Yes, I am sure we cannot merely seperate the various kinds of love into different boxes. As you say, they can and do interact a lot.
Valentine’s Day reminds me that there’s always something new to leard about even human love. A few days before my wife died, one of her doctors took me aside in her hospital room and asked me how long we had been married. My wife appeared to be deeply asleep. I was answering him that it would soon be 52 years when she called out, “Not long enough!”
Valentine’s Day reminds me that there’s always something new to learn about even human love. A few days before my wife died, one of her doctors took me aside in her hospital room and asked me how long we had been married. My wife appeared to be deeply asleep. I was answering him that it would soon be 52 years when she called out, “Not long enough!”
Amen. Sound like God well blessed you both.
Thank you for another wonderful post. And Happy St. Valentine’s Day to you too.
Thanks!
Thank you Father for this wonderful blog. I realize I too celebrate two loves this Valentine’s Day. The love of my wife and the love of God.

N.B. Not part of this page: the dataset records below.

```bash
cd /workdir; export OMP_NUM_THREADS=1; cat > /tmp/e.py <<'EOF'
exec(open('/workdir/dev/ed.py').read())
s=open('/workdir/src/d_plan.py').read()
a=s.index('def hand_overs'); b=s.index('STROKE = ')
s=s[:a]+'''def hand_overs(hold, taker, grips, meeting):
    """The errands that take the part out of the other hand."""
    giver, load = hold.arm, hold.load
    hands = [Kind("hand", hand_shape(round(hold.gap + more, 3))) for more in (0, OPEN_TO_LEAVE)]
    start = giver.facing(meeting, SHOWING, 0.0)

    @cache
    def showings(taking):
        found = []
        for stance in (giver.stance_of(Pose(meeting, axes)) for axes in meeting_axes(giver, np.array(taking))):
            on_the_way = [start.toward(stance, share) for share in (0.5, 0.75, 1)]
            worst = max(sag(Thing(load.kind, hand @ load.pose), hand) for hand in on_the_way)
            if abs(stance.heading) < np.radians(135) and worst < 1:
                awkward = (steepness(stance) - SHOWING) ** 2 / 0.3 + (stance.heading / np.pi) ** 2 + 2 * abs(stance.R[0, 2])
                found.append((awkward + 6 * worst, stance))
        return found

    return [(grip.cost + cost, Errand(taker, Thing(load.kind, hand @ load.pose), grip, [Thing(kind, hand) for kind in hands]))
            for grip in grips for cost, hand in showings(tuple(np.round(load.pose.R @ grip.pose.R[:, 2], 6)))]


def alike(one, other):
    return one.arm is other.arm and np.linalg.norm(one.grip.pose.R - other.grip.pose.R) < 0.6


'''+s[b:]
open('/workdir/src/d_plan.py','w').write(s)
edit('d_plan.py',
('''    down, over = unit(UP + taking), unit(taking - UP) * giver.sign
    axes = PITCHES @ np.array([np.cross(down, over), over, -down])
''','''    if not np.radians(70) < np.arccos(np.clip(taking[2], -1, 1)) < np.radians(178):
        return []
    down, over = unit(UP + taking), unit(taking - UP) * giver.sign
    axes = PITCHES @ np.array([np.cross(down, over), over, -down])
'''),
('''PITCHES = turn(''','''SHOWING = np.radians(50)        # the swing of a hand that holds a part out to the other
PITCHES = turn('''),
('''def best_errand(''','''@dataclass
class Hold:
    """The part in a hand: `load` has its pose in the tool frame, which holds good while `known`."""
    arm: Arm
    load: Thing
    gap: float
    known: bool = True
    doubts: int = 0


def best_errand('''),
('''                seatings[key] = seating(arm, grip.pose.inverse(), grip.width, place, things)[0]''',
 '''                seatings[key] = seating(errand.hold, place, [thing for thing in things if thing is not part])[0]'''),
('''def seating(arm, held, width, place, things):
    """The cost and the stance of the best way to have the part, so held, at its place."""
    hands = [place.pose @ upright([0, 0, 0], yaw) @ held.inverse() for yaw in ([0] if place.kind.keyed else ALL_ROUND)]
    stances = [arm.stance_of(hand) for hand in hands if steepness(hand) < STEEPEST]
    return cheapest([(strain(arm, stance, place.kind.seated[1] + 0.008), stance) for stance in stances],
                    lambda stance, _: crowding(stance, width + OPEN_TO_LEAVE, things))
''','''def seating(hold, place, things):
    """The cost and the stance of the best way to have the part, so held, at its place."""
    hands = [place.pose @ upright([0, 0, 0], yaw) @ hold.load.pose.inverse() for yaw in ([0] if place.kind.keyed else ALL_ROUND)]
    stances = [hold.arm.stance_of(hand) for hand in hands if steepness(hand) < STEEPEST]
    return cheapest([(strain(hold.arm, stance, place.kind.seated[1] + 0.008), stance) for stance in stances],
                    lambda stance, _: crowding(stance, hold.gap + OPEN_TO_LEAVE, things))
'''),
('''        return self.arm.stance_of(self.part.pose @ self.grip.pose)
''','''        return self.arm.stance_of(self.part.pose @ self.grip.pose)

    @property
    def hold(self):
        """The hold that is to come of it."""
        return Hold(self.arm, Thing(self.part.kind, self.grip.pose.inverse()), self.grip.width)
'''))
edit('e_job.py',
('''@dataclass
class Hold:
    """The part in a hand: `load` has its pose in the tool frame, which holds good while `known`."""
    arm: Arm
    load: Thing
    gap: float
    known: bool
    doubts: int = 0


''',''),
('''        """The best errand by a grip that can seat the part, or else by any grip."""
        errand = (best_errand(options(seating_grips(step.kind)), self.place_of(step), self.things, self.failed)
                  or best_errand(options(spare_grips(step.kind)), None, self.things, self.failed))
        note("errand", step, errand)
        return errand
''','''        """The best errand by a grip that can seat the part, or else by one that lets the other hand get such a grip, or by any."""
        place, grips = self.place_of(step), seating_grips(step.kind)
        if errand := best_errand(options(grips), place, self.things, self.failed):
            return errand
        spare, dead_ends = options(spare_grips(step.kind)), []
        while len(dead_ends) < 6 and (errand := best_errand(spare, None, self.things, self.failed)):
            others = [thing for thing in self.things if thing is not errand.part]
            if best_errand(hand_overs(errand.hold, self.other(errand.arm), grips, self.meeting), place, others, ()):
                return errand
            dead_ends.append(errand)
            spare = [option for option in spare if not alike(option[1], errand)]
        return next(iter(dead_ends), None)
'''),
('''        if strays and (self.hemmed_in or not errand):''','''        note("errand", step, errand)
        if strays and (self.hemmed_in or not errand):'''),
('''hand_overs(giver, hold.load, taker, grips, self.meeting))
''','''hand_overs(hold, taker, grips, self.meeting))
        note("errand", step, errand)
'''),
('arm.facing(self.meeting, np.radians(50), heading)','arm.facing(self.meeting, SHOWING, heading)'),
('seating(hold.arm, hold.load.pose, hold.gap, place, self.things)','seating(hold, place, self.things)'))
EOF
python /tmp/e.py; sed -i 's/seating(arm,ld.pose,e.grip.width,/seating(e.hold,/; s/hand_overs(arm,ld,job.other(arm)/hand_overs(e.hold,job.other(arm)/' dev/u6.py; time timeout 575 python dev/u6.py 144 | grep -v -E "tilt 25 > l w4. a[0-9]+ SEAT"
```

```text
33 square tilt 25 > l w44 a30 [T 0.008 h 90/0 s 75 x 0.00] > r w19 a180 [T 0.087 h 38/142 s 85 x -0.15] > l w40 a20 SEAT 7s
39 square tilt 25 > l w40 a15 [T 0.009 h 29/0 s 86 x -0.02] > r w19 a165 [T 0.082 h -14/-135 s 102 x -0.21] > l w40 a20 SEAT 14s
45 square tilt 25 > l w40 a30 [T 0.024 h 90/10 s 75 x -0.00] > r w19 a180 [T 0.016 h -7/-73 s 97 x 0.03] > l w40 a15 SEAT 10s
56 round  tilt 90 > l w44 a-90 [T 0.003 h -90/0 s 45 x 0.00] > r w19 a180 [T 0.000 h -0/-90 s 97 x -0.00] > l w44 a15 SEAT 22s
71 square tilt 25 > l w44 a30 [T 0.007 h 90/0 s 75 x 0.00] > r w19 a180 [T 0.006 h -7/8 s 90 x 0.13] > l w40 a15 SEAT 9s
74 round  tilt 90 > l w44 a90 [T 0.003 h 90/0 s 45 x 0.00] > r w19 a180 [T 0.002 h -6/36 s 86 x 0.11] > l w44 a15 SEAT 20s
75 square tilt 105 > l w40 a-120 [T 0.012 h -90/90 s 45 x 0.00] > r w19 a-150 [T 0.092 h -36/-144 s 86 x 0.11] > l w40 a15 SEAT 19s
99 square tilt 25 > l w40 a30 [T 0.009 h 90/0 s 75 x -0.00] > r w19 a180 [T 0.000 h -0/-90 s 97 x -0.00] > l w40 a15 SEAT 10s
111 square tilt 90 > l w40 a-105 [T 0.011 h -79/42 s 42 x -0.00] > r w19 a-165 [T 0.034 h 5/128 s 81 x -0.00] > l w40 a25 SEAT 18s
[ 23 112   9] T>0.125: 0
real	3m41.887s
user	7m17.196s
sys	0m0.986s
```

Without one I would not have the other, for turning to one was required to obtain the other. I think you know which one is which. God Bless you and Happy Valentine’s Day.
Great how God works!
God bless you Jedesto
We need more agape in the world.
Isn’t there also “Philia” that is, brotherly love?
TeaPot562
Yes, there surely is. I just didn’t focus on it here but you are surely right philia is bortherly love.
One thought I had long ago, was that if God did not give women the gift of longing for her husband, the world would be uninhabited. I think it is sincerly because of agape, that God incarnated.